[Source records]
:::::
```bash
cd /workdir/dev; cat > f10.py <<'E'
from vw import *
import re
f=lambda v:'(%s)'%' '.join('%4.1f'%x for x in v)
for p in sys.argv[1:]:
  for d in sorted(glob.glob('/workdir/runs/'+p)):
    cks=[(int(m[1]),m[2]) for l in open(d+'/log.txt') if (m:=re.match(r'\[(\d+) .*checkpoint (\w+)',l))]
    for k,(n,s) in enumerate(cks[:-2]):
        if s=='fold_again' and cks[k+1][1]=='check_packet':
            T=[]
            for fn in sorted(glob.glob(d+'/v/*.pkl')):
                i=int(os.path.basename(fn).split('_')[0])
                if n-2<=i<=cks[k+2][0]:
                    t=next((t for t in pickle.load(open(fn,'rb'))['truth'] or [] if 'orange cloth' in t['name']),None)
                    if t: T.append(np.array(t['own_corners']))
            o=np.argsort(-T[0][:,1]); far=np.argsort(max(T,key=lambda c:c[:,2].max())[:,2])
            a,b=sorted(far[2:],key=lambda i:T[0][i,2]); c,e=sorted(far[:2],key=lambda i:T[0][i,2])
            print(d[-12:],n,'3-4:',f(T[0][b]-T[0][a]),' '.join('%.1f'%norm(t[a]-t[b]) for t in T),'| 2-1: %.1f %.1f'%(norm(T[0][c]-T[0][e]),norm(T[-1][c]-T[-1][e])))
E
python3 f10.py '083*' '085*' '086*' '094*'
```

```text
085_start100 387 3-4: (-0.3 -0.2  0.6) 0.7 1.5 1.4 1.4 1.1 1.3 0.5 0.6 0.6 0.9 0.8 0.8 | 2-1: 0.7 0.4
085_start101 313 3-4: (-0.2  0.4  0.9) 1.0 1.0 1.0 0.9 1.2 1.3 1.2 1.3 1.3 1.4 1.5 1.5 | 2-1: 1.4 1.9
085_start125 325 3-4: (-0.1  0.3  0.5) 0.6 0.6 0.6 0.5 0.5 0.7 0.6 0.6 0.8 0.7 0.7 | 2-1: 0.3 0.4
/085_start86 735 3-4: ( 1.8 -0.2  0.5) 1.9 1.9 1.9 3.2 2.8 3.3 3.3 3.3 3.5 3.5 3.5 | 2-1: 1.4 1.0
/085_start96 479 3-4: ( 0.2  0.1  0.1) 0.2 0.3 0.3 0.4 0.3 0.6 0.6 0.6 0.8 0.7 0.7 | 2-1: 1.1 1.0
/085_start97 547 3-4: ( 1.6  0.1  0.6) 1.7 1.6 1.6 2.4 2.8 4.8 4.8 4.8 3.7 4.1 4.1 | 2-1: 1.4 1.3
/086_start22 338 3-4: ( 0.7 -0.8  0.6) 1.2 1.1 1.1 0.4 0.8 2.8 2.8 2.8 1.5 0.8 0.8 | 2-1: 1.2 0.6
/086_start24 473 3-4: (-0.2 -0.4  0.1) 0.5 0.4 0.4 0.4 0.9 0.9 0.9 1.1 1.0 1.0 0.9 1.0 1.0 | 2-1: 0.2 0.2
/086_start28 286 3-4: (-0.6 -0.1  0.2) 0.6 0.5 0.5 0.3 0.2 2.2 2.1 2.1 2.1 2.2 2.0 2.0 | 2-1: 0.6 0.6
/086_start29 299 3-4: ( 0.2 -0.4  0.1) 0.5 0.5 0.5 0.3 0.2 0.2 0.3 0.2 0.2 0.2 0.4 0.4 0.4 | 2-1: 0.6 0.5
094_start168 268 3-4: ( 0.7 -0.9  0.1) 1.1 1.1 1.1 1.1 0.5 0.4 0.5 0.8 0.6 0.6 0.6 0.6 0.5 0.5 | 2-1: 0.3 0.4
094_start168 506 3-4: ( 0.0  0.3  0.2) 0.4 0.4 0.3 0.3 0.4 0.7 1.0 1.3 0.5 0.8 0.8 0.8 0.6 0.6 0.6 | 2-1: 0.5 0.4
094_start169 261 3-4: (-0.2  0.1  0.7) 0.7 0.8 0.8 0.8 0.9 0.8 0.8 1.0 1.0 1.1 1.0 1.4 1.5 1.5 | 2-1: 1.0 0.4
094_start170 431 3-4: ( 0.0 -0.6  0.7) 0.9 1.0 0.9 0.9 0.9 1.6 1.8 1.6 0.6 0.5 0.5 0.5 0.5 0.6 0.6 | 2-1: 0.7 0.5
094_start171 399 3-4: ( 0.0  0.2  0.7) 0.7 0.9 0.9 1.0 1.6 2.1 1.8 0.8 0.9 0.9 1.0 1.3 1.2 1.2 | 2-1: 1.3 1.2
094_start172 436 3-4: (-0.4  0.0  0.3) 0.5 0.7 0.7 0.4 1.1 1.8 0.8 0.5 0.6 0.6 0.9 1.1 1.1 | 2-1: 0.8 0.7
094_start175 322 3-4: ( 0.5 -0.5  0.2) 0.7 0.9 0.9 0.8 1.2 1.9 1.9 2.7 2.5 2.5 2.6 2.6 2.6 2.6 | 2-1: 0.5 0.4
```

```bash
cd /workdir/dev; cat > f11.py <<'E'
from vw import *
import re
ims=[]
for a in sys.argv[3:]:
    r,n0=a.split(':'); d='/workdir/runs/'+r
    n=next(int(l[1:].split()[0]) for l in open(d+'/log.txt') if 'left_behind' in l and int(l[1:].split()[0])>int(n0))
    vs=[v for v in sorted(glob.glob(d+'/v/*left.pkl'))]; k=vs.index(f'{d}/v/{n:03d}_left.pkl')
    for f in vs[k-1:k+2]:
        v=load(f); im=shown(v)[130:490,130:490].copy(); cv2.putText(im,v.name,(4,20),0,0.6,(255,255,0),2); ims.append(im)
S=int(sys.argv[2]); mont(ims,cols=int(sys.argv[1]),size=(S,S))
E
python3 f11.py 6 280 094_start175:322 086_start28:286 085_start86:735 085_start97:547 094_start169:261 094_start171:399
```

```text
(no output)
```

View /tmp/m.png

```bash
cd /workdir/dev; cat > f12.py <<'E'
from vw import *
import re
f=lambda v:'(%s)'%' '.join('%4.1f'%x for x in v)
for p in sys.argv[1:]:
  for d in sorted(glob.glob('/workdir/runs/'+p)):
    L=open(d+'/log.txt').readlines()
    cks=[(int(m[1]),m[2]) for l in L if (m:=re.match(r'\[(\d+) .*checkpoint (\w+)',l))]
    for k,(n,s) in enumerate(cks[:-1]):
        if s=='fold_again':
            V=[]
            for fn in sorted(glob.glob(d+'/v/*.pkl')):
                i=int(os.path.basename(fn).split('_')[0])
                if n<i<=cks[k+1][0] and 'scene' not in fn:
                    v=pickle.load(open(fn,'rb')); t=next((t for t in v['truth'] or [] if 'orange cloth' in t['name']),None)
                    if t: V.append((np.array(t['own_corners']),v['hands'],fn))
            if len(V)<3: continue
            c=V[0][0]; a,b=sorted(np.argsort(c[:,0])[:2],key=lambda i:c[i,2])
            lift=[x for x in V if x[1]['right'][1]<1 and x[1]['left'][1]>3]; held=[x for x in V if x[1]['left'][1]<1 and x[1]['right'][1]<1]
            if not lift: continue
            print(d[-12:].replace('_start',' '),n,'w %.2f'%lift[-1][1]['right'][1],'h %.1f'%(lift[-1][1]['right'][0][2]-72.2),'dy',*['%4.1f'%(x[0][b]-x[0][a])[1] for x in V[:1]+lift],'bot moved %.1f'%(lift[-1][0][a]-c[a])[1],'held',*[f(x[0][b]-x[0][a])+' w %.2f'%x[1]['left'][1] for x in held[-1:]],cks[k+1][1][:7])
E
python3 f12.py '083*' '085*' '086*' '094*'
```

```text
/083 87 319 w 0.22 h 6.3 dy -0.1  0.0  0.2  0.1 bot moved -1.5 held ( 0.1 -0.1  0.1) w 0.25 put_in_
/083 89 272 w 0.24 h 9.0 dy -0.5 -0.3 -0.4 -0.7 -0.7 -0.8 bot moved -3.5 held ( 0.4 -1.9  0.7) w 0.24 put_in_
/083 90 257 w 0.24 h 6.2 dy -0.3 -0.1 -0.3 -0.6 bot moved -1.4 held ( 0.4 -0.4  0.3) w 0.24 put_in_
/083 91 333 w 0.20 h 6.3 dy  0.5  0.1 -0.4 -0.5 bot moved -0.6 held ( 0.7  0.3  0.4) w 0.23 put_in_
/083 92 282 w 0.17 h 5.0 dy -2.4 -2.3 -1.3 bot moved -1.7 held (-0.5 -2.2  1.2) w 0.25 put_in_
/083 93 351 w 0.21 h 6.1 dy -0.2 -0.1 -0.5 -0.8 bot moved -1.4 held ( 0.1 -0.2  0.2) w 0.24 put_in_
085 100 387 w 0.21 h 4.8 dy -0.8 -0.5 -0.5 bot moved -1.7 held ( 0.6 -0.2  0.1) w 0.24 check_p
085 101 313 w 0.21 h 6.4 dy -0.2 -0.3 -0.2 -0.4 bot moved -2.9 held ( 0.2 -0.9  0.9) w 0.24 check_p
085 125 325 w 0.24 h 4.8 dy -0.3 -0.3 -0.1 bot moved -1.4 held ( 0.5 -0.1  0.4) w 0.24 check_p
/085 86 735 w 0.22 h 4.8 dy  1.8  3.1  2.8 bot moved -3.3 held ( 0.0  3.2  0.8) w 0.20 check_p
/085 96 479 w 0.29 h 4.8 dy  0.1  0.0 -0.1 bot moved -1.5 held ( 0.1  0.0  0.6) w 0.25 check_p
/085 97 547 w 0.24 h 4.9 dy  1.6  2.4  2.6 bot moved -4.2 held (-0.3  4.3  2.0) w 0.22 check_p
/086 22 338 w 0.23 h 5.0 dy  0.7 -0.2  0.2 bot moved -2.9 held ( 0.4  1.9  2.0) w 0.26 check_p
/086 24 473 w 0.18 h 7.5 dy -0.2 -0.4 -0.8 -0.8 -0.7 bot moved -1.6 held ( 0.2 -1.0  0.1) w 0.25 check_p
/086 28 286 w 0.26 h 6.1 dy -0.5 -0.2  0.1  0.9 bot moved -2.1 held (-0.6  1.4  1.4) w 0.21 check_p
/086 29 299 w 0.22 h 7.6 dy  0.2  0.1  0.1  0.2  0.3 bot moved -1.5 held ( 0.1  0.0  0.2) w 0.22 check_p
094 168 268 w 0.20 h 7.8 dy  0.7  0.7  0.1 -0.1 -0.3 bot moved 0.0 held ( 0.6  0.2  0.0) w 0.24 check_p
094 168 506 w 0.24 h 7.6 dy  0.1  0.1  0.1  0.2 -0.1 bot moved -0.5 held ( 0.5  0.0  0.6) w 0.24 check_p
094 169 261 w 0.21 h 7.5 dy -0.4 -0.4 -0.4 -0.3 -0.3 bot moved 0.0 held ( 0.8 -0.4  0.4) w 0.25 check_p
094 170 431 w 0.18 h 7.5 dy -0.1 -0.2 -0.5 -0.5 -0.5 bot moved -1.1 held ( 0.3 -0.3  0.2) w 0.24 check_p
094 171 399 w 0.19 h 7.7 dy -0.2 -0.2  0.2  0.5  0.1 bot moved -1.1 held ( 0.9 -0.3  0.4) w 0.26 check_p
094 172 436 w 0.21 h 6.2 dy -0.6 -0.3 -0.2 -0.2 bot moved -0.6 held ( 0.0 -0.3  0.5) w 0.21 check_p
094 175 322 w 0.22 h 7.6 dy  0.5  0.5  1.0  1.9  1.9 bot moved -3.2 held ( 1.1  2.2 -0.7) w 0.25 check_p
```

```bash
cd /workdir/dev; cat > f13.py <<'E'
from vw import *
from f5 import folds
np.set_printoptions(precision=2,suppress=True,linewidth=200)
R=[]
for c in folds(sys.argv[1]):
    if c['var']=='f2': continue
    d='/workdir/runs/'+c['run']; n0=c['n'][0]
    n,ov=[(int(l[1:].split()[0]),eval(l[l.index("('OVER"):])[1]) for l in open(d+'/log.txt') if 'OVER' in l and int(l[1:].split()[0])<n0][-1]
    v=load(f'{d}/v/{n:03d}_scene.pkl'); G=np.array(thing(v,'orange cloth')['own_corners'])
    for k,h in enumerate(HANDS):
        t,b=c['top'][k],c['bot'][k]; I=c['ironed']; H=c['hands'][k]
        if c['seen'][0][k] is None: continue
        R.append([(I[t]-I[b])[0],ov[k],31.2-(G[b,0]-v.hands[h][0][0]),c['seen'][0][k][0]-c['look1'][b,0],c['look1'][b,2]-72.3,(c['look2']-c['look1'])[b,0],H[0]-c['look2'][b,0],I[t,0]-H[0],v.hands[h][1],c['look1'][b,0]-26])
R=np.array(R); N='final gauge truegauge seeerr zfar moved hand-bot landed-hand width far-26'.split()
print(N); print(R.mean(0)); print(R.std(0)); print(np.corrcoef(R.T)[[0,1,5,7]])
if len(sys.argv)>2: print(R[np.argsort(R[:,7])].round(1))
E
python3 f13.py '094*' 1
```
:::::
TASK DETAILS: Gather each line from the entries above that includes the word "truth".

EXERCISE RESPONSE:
                    t=next((t for t in pickle.load(open(fn,'rb'))['truth'] or [] if 'orange cloth' in t['name']),None)
                    v=pickle.load(open(fn,'rb')); t=next((t for t in v['truth'] or [] if 'orange cloth' in t['name']),None)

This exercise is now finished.